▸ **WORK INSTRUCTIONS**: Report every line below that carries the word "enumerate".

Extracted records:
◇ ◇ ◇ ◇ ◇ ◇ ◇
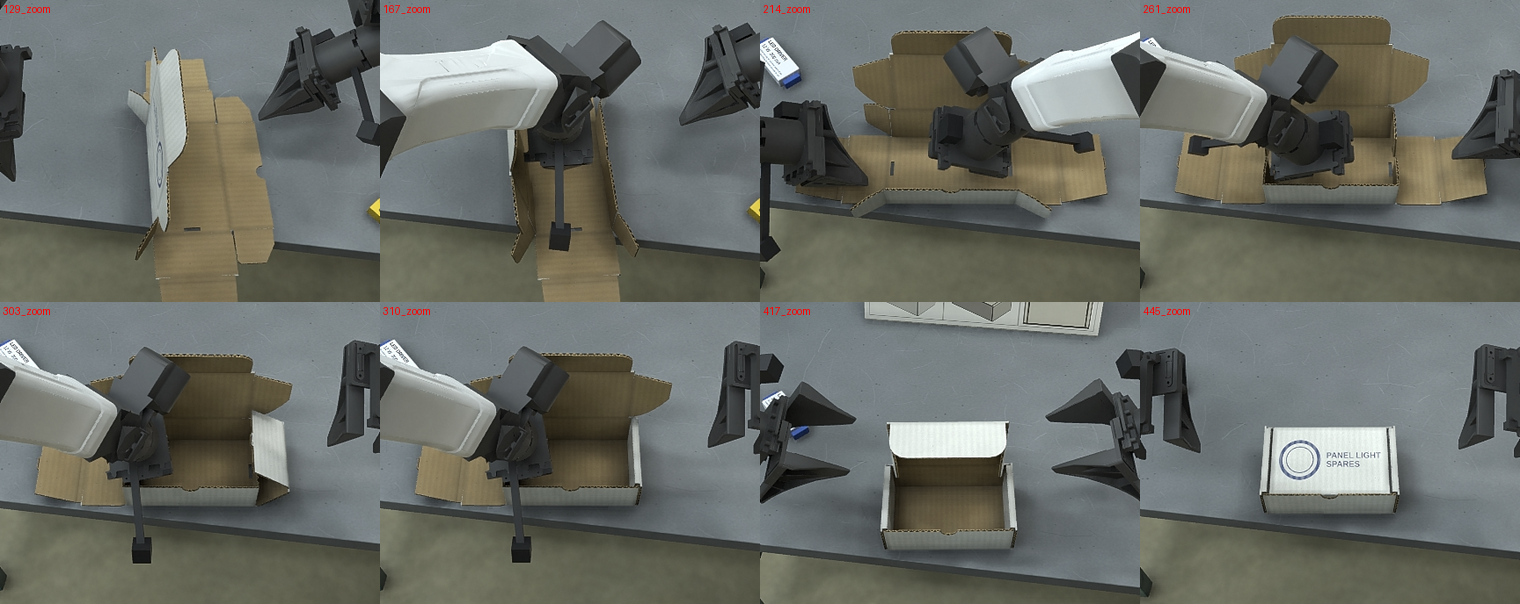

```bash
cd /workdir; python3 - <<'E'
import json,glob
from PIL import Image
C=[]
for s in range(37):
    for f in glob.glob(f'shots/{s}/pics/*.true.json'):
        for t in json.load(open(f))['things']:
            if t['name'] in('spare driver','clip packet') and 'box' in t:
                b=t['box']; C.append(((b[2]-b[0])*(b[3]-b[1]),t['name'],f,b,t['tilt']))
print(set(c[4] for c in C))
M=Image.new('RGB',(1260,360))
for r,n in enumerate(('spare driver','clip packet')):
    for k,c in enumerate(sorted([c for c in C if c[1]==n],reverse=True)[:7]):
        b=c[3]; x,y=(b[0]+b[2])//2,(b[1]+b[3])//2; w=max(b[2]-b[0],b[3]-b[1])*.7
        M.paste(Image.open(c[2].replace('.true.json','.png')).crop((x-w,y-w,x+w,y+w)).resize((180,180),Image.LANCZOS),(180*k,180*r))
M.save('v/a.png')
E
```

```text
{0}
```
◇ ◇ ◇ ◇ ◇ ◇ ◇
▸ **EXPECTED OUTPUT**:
for r,n in enumerate(('spare driver','clip packet')):
    for k,c in enumerate(sorted([c for c in C if c[1]==n],reverse=True)[:7]):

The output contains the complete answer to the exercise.